Una hinchada de Primera

Esta nota debió haberse escrito el domingo por la noche. Con los músculos todavía tensos, las manos temblorosas por los nervios y la emoción de una tarde de salvación en Avellaneda. Pero no pudo ser: hoy es miércoles a la tarde, y mal que mal, las pulsaciones retrocedieron a valores normales. Amerita, aún así, un breve comentario para este blog de quien sufrió en carne propia seis meses de agonía con decimales.
Racing es muy grande. Enormemente grande. Y como tal, debió penar durante un semestre con una situación indigna de su historia, su prestigio y su gente. No es fácil estar ahí: con jugadores que no están a la altura del club, con una mayoría de juveniles quemados en Primera y con el caos institucional de un gerenciamiento predatorio que se fue por la puerta de atrás. No es fácil sobreponerse al fantasma de la mala leche, de los partidos que se pierden sobre la hora, de los goles en offside/con la mano/con falta, de las treinta y pico de fechas sin un penal a favor. Pero sobre todo, no es fácil estar al borde del abismo y sentir que todo un país te empuja para abajo, regodeándose con tu asfixia, celebrando tu angustia, babeándose con ese final tan temido.
Por eso, a no equivocarse: Racing no le ganó en la Promoción solamente al modesto Belgrano de Córdoba. Le ganó a esa gran parte del país (desde la tribuna de Boca que en la última fecha tuvo la gentileza de acordarse de Racing entonando el hit "A la promoción, a la promoción, Academia, a la promoción" hasta los ignotos simpatizantes del humilde Vélez Sarsfield que en este blog dieron rienda suelta a su envidia de equipo chico) que esperaba ansiosa el peor deselance para poder mofarse de la noble hinchada académica. Pero fue esa gente incondicional, la misma que acompaño al equipo durante toda esta nefasta temporada (cabe destacar que en este campeonato Racing terminó último en la tabla de posiciones y tercero en la de recaudación) la que en el momento terminal sacó del pozo a los jugadores y pudo desahogarse como merecía.

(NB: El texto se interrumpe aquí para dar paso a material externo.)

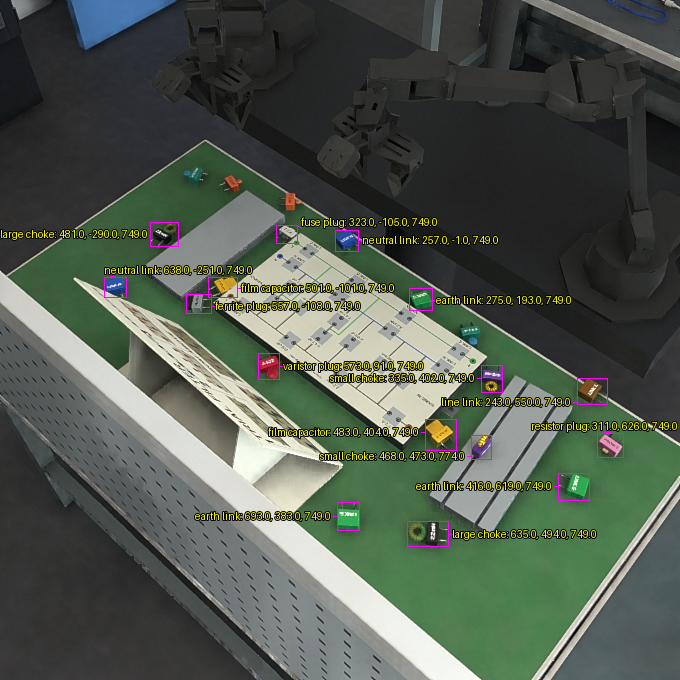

Sobre esto último, una aclaración final. La hinchada de Racing no festejó el domingo "como si hubiera ganado un campeonato", lugar común en el que cayeron varios medios, más por la pereza habitual de los periodistas deportivos que por la justeza en la información. Todo lo contrario: para mi propia sorpresa, los jugadores y la hinchada se sacaron el ancla de encima, pero con la moderación y la prudencia de quien sabe que su inmensa gloria le exige festejos mucho mayores.